July 7, 2012 8:37 AM   Subscribe

What are these plants in in my yard? [Jun 4-1] [Jun 4-2] [Jun 4-3] [Jun 26] [Jul 7]

In the beginning of June I noticed several unidentified plants growing in my lawn. I left them alone to see what they would turn into and now, a month later, I still haven’t been able to find anyone who can identify them. Several of us have searched Google images using various descriptions without luck.

There are about 5 plants spaced out across about 10 feet. I suspect that squirrels may have planted them. This is in Milwaukee, Wisconsin if that helps.

Does anyone know what these might be?
posted by TeknoKid to Home & Garden (6 answers total)
 
Orchids! Epipactis helleborine, to be specific. Very cool!
posted by vers at 8:59 AM on July 7, 2012


Wow, you've got wild orchids growing in your lawn! Specifically, Epipactis helleborine, a European orchid. They are occasionally invasive and quite tenacious, so good if you're looking for a tough plant and are willing to keep it under control. Yours look beautiful.
posted by VelveteenBabbitt at 9:13 AM on July 7, 2012


Thanks!

So if I was going to transplant these to a more convenient location how much of the surrounding soil should I move so as to not damage the roots?
posted by TeknoKid at 9:30 AM on July 7, 2012


Only a wild-ass guess, but at least 6 inches in diameter by 8 inches deep. More would be better than less, and remember to water regularly after transplanting until the plants are well-established.
posted by vers at 9:35 AM on July 7, 2012


If they're invasive, removing more soil is also a good idea to keep them from growing back in the original spot.
posted by maryr at 12:17 PM on July 7, 2012


One note on orchids - They absolutely depend on the mycorrhizal fungi present in their soil; so if you want to transplant them, take as much of the dirt around them as you can.
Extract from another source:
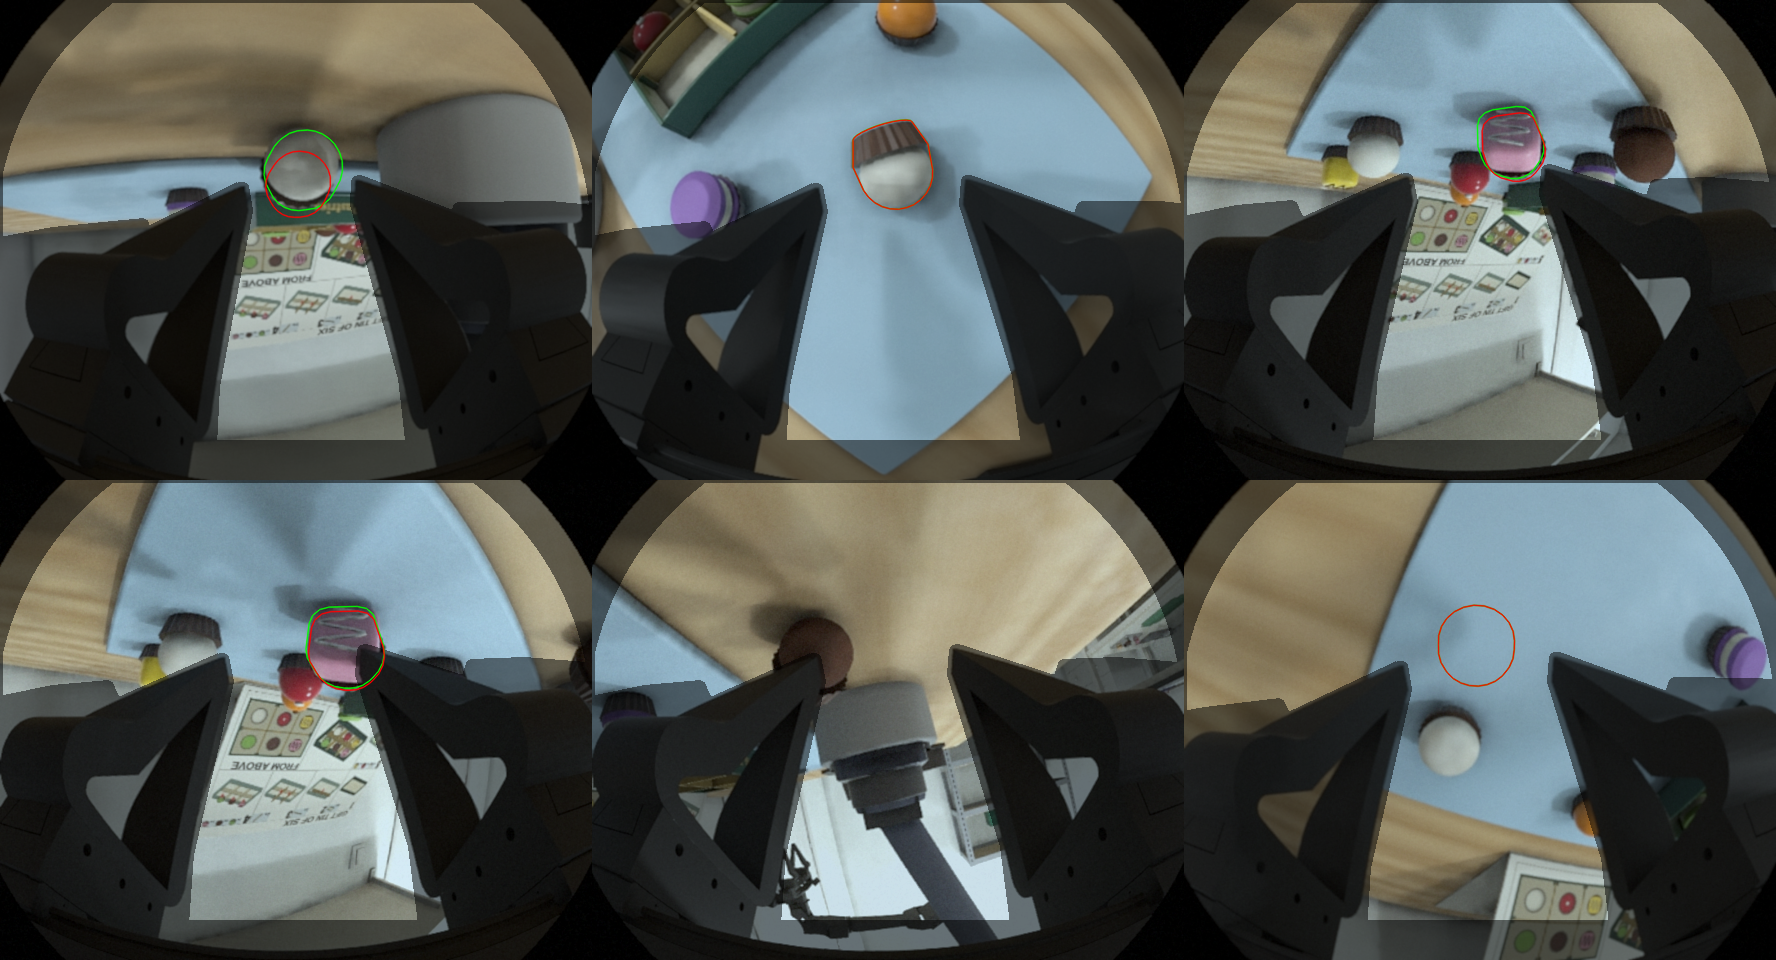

Note also that you don't just need "mycorrhizae" as an abstract concept like "dirt" - You need the very specific type(s) currently in the soil around those plants - So don't try to add one of the currently-popular "super fertilizers" containing micorrhizae to your plants, or you'll potentially end up having them out-compete the native species already established.